With several people hopping into the bidding from time to time, it finally ended with Auctioneer Scott Mihalic’s record-doubling bid of $220 a pound for Benjamin Bruening’s 7.2-pound champion duck.
With the crowd still on a high, Lance Wildman came in the ring with his 7-pound reserve champion duck. After more spirited bidding, Georgette Baliga paid $80 a pound for the duck.
Last year’s champion ducks brought $60 and $50 a pound, respectively.
Thirty-nine ducks were sold.
Pritt’s rabbits. As usual, Pritt Concessions paid big bucks for rabbits. The ever-faithful champion rabbit buyer paid $40 a pound for Matthew Carver’s 12.25-pound pen. Last year, Art Pritt set the record at $61 a pound.
Although the champion pen price was down, reserve was up. Healthy Deposits paid $31 a pound for Larry Pohto’s 12.5-pound reserve pen, up $5 a pound from last year.
Eleven pens were sold.
Chickens, donations. Bidding was hot for Paul Miller’s 21.3-pound champion chicken pen, especially after the bids hit $25 a pound and Miller said he’d be donating 50 percent of everything he received from that point on to Hurricane Katrina victims. The crowd responded by raising their hands until the price hit $50 a pound. Middlefield Banking Company was the one paying this unofficial record.

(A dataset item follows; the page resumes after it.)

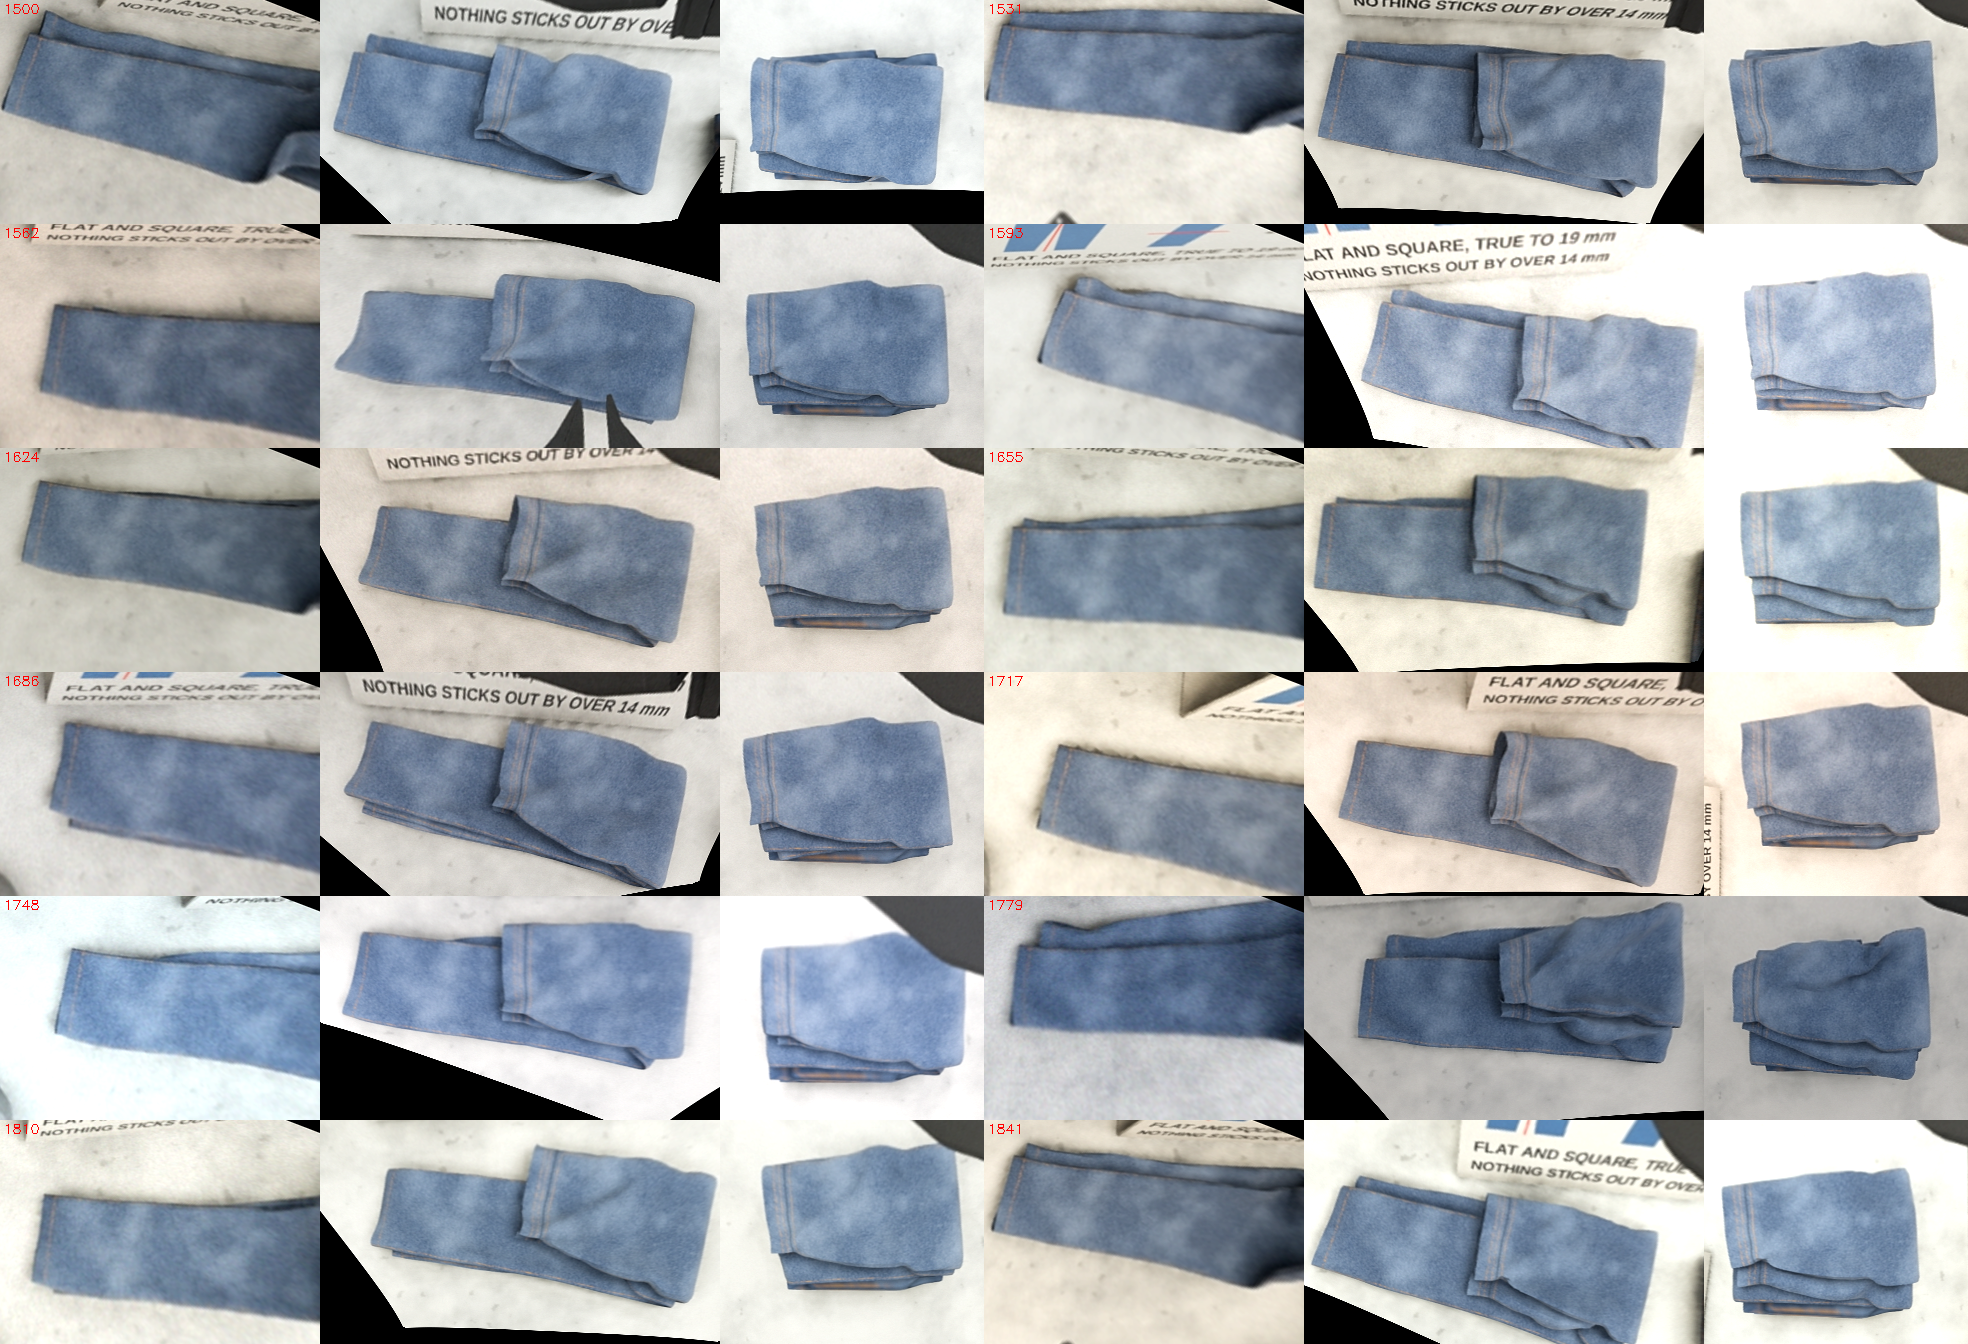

Next in the ring was Aaron Rumberg and this time it was Chad and Jamie Pearce blowing away last year’s bids. The couple paid $42.50 a pound for the reserve champion pen, more than doubling last year’s $20-a-pound price.
Twenty chicken pens were sold.
More to sell. Dairy baskets were another hit this year, with three dairy 4-H clubs selling them. The three baskets added $4,000 to the overall sale total, compared to $3,350 last year.
Auctioneers for the sale were Pete Howes, Scott Mihalic, Mike Davis, and Jonathan Polcen. Helping as ringmen were Doug Carlson and Jason Matthews.